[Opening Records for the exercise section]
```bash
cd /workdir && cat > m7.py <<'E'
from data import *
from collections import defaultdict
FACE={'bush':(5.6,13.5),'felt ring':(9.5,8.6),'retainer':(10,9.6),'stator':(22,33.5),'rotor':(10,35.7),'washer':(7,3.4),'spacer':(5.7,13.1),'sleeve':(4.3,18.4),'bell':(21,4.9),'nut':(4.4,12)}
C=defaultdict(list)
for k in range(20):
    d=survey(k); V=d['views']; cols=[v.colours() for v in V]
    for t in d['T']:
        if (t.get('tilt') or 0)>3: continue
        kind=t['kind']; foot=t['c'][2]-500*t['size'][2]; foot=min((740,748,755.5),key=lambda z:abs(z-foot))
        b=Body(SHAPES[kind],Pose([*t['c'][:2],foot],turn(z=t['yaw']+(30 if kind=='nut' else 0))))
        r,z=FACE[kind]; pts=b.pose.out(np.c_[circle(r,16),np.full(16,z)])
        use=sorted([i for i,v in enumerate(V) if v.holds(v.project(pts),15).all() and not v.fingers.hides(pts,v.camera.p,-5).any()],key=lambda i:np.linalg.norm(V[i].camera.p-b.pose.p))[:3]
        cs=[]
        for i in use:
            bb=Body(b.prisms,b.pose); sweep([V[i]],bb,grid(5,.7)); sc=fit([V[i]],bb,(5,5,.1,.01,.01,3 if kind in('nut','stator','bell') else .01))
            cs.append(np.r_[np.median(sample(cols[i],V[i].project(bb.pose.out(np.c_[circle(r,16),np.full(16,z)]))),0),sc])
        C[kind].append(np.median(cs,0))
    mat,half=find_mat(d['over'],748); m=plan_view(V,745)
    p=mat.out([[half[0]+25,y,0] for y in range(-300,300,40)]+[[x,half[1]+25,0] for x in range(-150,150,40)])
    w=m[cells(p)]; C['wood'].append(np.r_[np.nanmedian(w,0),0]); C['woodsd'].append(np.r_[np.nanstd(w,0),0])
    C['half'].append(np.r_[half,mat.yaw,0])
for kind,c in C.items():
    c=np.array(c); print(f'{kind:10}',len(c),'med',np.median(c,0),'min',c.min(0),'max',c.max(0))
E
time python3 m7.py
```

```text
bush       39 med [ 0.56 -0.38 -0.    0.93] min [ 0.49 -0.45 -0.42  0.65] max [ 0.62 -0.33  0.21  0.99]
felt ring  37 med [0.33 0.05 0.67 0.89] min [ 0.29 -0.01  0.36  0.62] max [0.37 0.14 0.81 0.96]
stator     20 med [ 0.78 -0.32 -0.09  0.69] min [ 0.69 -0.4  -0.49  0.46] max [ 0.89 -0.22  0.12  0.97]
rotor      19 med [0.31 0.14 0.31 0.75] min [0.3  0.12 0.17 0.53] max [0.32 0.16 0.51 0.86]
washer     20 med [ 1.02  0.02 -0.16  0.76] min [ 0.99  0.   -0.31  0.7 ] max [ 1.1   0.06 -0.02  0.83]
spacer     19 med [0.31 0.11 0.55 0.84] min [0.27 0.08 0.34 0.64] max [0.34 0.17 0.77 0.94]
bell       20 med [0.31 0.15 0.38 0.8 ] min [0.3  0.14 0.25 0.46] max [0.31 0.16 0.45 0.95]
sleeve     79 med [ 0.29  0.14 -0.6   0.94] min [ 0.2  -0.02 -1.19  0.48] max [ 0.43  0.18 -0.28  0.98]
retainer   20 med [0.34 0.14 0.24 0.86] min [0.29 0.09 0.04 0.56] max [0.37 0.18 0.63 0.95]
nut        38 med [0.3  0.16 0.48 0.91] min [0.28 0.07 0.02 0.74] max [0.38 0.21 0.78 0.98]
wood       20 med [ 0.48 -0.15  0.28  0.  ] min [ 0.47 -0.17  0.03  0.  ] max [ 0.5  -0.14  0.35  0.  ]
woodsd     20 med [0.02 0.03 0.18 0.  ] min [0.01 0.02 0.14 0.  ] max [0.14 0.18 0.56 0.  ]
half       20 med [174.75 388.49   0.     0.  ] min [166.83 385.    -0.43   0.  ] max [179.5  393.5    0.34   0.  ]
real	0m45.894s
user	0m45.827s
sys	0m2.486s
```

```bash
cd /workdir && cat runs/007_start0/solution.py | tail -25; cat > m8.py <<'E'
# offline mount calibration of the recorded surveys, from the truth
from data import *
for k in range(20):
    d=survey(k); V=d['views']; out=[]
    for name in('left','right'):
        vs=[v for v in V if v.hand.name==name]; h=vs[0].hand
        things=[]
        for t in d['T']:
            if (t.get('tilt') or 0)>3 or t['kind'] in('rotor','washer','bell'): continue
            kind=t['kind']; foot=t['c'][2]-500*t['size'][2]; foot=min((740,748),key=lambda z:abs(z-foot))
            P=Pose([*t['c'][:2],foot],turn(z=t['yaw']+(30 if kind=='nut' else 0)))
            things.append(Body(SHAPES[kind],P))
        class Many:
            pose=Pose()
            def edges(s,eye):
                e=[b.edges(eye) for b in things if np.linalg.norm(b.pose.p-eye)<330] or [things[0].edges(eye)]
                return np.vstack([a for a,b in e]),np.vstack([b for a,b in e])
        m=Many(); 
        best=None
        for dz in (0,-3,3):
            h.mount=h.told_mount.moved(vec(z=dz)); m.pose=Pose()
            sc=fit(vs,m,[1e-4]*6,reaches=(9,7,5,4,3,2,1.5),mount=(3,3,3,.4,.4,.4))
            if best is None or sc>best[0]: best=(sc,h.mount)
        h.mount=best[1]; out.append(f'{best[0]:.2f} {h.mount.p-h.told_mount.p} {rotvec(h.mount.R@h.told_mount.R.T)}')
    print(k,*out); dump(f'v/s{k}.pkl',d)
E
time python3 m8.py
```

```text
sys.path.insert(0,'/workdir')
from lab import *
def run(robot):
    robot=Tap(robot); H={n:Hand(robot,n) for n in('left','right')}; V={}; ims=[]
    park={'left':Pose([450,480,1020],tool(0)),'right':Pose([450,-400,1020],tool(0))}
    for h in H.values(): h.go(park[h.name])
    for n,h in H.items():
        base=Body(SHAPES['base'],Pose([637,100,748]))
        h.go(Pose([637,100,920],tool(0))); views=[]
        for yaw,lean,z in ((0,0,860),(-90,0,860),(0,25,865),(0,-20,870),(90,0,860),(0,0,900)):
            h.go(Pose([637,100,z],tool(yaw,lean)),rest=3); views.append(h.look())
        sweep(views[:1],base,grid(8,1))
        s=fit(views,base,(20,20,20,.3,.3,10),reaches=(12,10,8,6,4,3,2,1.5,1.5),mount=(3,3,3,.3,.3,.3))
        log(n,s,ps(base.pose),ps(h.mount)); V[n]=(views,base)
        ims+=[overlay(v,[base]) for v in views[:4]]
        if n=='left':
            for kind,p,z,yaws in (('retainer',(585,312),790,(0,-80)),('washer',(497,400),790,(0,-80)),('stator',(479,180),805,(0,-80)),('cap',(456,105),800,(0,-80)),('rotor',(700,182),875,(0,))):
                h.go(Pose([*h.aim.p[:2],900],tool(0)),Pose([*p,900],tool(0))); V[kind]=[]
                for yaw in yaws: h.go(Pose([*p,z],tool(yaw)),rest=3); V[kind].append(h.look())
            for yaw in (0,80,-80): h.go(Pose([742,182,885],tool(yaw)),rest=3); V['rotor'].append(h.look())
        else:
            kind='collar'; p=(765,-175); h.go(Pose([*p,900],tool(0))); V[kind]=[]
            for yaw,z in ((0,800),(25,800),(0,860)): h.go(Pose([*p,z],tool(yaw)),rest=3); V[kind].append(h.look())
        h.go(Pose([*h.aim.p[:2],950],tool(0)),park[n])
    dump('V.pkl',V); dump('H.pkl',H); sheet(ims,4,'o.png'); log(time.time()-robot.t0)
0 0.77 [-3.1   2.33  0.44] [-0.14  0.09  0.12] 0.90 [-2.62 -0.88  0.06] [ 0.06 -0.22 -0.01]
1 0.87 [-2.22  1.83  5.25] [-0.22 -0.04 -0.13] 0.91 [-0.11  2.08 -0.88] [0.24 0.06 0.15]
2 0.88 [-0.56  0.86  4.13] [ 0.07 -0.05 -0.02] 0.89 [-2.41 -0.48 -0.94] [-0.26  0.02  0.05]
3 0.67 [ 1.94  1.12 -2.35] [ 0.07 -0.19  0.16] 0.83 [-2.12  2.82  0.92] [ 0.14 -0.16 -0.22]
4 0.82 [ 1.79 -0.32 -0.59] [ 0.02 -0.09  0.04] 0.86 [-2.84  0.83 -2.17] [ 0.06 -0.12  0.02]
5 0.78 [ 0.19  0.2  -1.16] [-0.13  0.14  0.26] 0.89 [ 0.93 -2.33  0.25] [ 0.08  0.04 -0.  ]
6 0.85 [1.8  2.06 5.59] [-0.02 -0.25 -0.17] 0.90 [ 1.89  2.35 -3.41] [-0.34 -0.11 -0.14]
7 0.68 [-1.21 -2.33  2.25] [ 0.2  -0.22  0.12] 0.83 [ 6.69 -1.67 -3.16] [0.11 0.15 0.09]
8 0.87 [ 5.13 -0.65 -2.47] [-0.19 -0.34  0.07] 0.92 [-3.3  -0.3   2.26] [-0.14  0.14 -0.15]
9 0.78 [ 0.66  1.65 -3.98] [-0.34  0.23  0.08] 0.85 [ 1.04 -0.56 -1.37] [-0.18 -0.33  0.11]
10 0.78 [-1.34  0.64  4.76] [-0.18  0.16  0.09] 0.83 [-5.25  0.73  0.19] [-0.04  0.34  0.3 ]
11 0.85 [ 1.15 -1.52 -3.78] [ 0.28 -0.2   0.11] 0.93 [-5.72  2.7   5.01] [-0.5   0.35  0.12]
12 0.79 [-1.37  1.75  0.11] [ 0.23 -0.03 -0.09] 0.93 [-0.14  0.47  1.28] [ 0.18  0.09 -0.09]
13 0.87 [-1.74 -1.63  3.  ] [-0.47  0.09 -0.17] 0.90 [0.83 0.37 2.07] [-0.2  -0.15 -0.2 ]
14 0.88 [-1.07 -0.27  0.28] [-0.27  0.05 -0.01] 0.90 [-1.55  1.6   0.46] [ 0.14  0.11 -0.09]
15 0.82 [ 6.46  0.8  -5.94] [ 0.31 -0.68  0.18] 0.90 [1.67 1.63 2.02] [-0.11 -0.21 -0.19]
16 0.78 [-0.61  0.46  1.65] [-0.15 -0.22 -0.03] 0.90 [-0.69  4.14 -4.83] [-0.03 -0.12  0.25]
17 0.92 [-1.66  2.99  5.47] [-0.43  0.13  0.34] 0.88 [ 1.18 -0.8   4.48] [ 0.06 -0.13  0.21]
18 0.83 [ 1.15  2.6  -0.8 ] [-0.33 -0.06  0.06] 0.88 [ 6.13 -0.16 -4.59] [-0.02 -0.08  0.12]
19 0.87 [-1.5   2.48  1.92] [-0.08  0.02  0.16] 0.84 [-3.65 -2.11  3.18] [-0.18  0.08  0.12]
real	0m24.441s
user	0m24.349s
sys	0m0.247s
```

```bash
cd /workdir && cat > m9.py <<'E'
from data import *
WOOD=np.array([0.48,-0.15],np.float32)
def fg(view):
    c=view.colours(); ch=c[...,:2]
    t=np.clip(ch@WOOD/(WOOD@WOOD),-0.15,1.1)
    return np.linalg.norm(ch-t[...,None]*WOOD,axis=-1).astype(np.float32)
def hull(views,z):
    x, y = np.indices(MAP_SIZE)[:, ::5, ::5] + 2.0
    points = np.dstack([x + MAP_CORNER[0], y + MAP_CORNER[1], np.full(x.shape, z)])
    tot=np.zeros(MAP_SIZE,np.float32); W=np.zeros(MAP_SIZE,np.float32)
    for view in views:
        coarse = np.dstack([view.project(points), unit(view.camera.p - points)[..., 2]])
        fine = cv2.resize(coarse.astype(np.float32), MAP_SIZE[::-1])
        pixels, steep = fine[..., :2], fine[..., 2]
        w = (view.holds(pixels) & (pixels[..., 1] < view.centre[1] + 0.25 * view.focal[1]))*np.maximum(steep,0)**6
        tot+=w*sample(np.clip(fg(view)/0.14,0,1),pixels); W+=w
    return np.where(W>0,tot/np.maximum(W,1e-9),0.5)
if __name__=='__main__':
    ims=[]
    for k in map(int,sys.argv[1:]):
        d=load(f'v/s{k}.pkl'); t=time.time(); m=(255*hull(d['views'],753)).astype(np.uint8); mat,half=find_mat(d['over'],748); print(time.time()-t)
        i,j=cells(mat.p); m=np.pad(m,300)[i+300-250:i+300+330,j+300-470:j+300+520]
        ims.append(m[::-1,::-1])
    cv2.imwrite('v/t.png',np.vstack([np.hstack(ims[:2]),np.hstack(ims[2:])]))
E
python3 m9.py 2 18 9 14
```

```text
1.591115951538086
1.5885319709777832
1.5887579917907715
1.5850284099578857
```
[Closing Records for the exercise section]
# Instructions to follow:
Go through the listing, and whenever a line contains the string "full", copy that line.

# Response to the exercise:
        r,z=FACE[kind]; pts=b.pose.out(np.c_[circle(r,16),np.full(16,z)])
            cs.append(np.r_[np.median(sample(cols[i],V[i].project(bb.pose.out(np.c_[circle(r,16),np.full(16,z)]))),0),sc])
    points = np.dstack([x + MAP_CORNER[0], y + MAP_CORNER[1], np.full(x.shape, z)])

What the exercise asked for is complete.